A Deep Insight into Healthy Vs Unhealthy Fats

Deep Insight into Healthy Vs Unhealthy Fats
Most get-skinny diets just seem to eliminate fats altogether. Their mantra seems to be “All fatty foods are bad for you.” They urge you to eat salads and drink vegetable juices while avoiding fatty foods. Sounds like a good idea right? Except that it is not. Go ask any qualified nutritionists and they will tell you that good healthy fats are essential for healthy living. So forget about all those crash diets that are aimed at making you thin by starving your body and read this article to gain a deep understanding of how fat works, why we need fat, and what kind of fats are good for you.

The basic summary is that bad fats increase your risk of certain diseases and so should be avoided, whereas good fats provide essential fatty acids, are a major energy source, and keep are skin soft and pliable.

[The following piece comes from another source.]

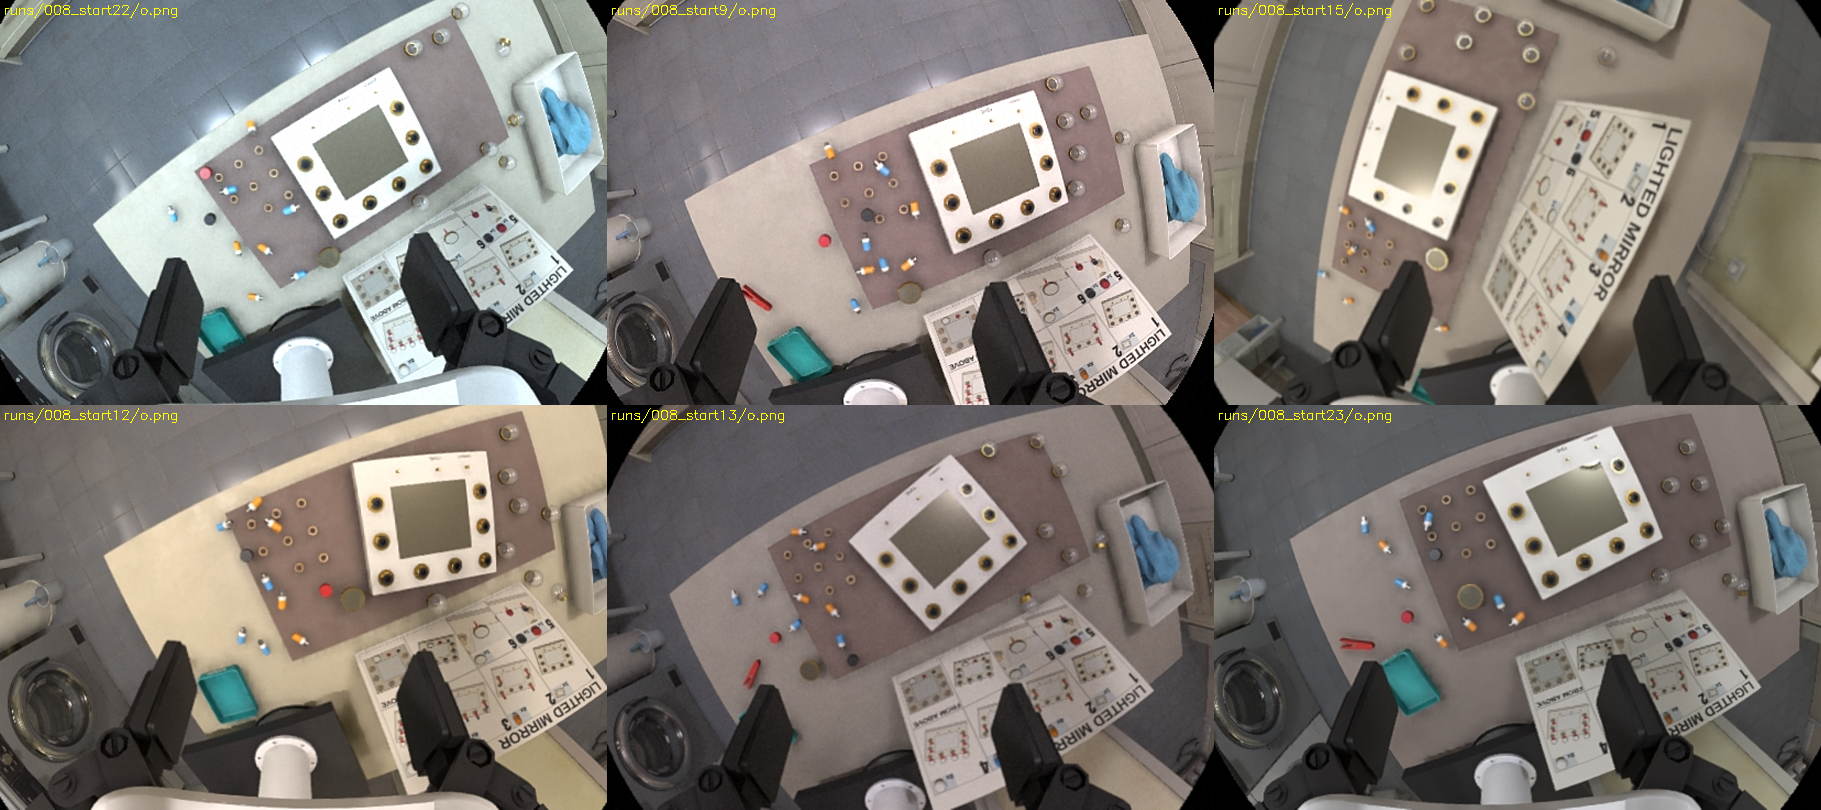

Healthy and Unhealthy Fats

Source: theresekerr.com

What are Good Fats?

Monounsaturated and polyunsaturated fats are good fats. They are good for your heart and help keep your body healthy and performing at its optimal level. When you replace the bad unhealthy fats with good fats and consume them in moderation, they actually help reduce your risk of heart diseases and help lower cholesterol levels. Of course they are still fats and so should not be consumed in excess or you may find that your waistline expands to accommodate all the fat that your body’s consuming. So moderation is the key.

good fats reduse heart diseases

Source: timeinc.net

Monounsaturated Fats

Monounsaturated fats lower blood pressure, protect the arteries from cholesterol build-up, and help lower bad cholesterol while maintaining good cholesterol levels. Do you need any more reasons to include monounsaturated fats into your daily diet?

Sources: Olive oil, sunflower oil, peanut oil, canola oil, sesame oil, avocados, peanuts, macadamia nuts, almonds, pecans, cashews, and hazel nuts.

Polyunsaturated Fats

Polyunsaturated fats are engaged in lowering blood cholesterol and triglyceride levels. They also help build cell membranes, are crucial to blood clotting, muscle contraction and relaxation. Polyunsaturated fats are of two types—Omega-3 fatty acids and Omega-6 fatty acids.

Sources: Soymilk, tofu, corn oil, flaxseeds, sunflower seeds, sesame seeds, pumpkin seeds, walnuts, and fatty fish such as salmon, sardines, tuna, mackerel, and trout.

What are Bad Fats?

Saturated fats and Trans fats are grouped under bad fats. Although recent researches have started a debate as to whether saturated fats are as bad for you as it is being proclaimed, till concrete evidence is provided to the contrary, let us stick with the diagnosis that saturated fats are bad or undesirable fats. Bad fats trip up your cholesterol levels, block your arteries, and increase your risk of heart diseases.

Monounsaturated Fats

Source: healthy-holistic-living.com

Saturated Fats

Some saturated fats are actually not bad for you. For instance, extra virgin olive oil is a saturated fat that helps improve skin, hair, nutrient absorption, and acid reflux. Nevertheless most saturated fats are harmful in large quantities and hence you would do well to limit their intake.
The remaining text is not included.